Dalam wawancara khusus pada program On Focus Tribunnews yang dikutip dari kanal YouTube Tribunnews, Jumat (24/4/2026), Siswanto menyoroti adanya kelemahan mendasar dalam pendekatan diplomasi Indonesia terhadap Iran, khususnya di lingkungan Kementerian Luar Negeri (Kemlu).


Ia menilai para diplomat Indonesia belum memahami karakter sistem politik Iran yang sangat terpusat pada otoritas Pemimpin Agung.

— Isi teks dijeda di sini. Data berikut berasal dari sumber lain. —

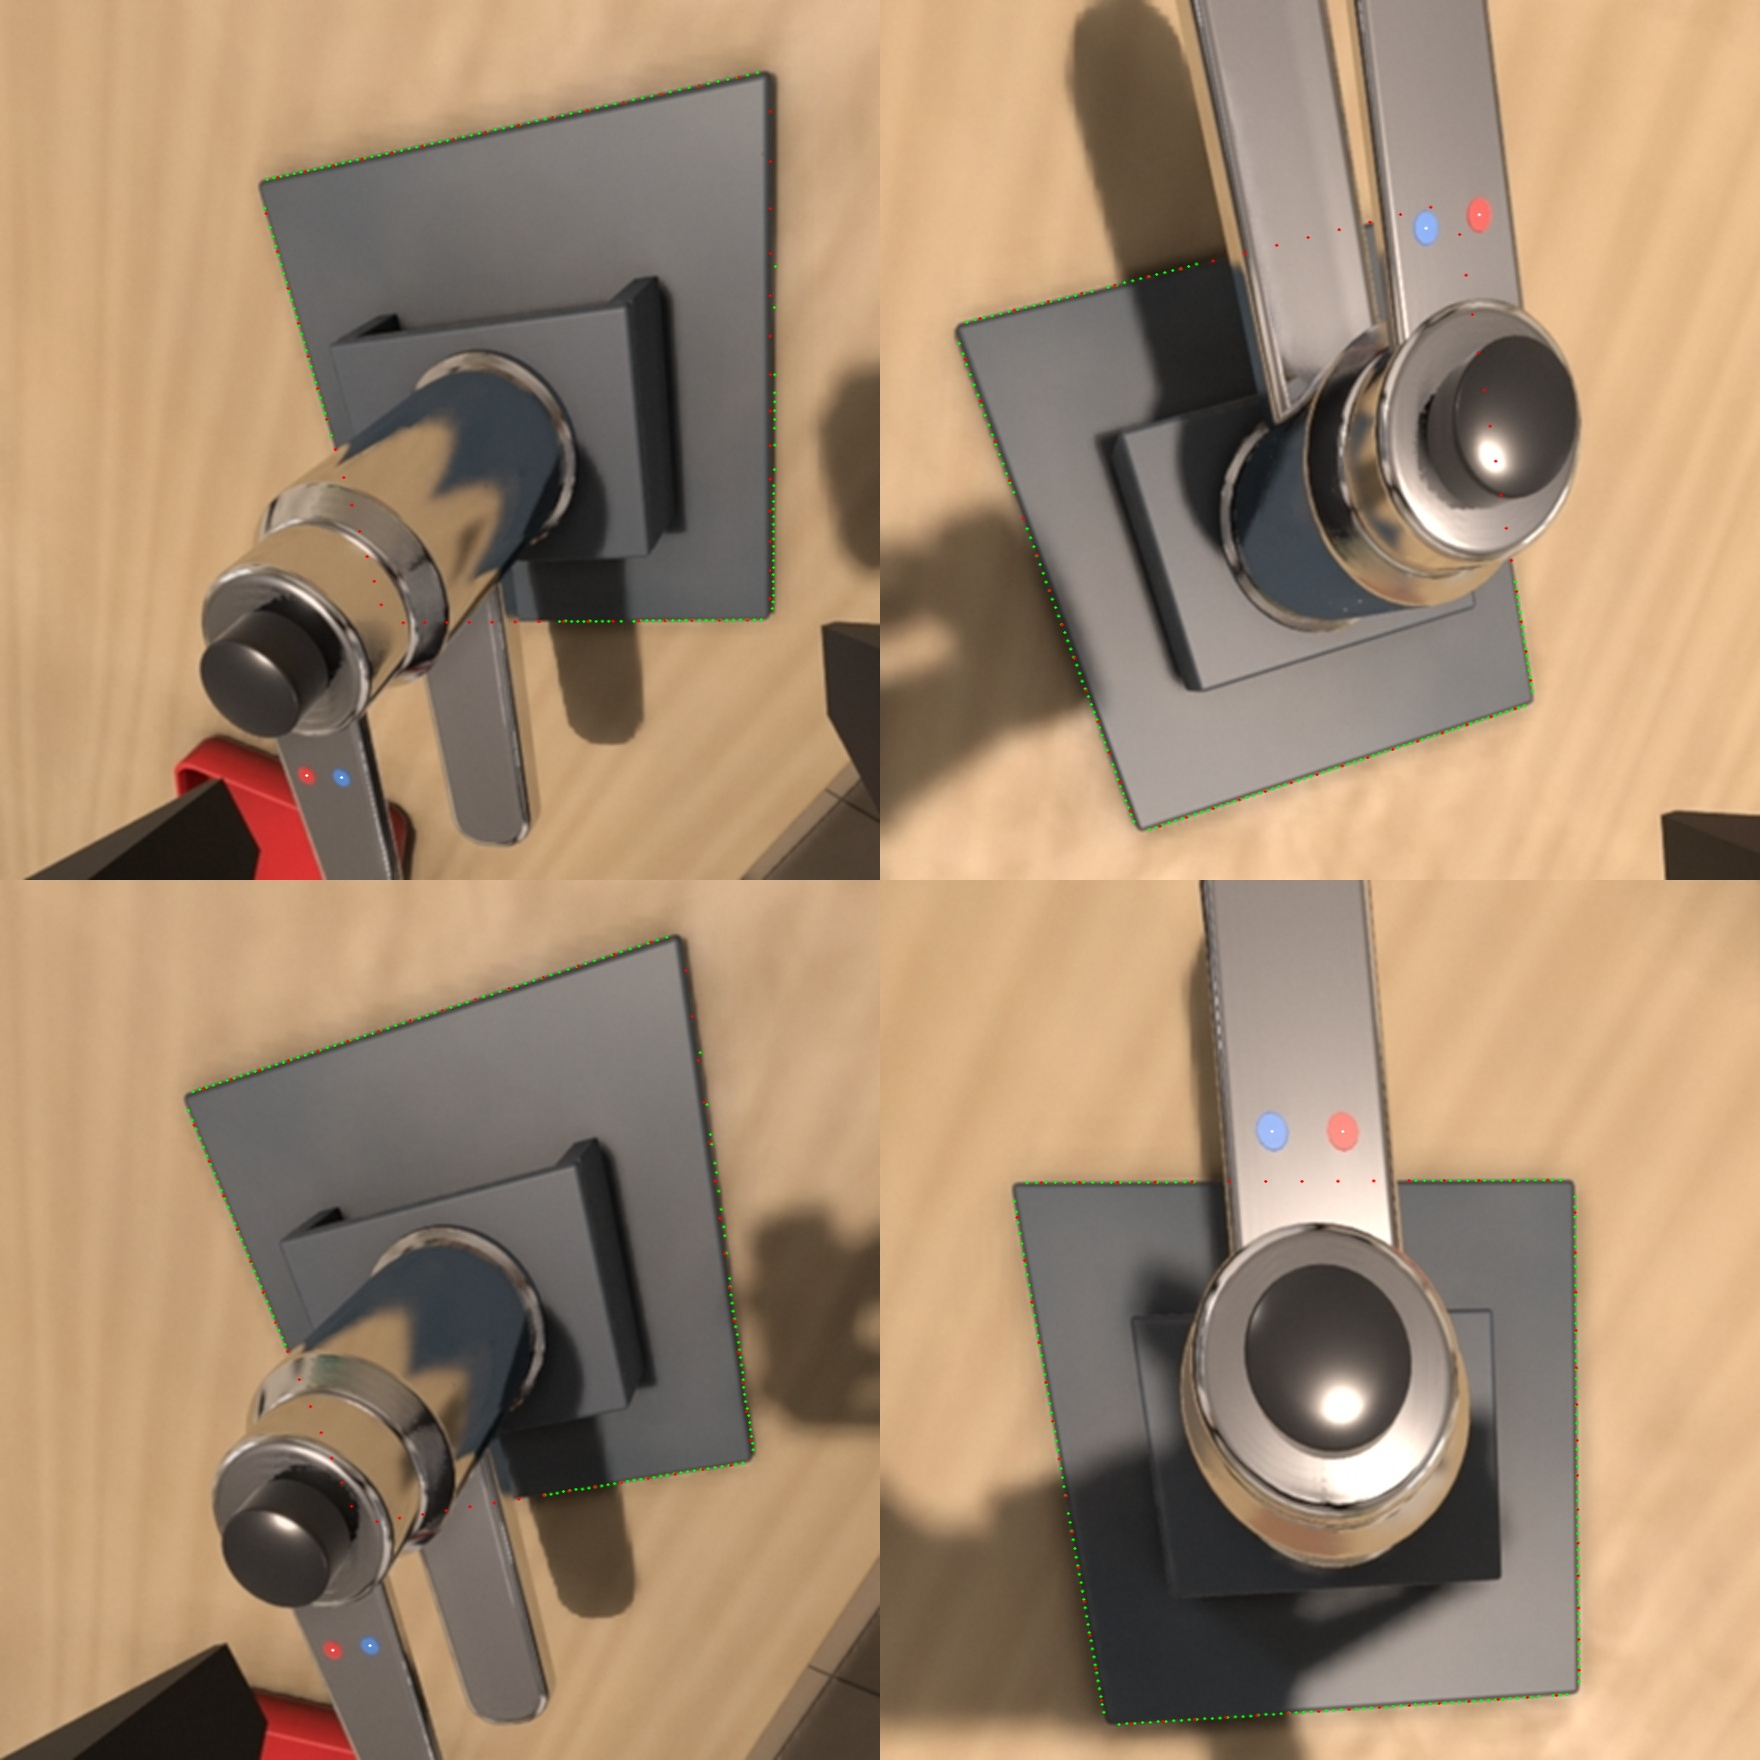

“Pejabat Kemlu, diplomat kita tidak mengerti karakter Iran ini. Iran itu apa-apa tergantung kepada Pemimpin Agungnya, bukan sekadar Presiden atau Menteri Luar Negeri,” ujar Siswanto.


Menurutnya, pengambilan keputusan strategis di Iran, termasuk yang berkaitan dengan militer dan kebijakan luar negeri, tidak berada di tangan lembaga eksekutif biasa, melainkan berada di bawah kendali Pemimpin Agung.


Siswanto juga mengkritik pernyataan Menteri Luar Negeri RI Sugiono yang sebelumnya menyebut adanya ketidaksinkronan di internal Iran. Ia menilai pandangan tersebut tidak tepat jika melihat struktur kekuasaan di negara tersebut.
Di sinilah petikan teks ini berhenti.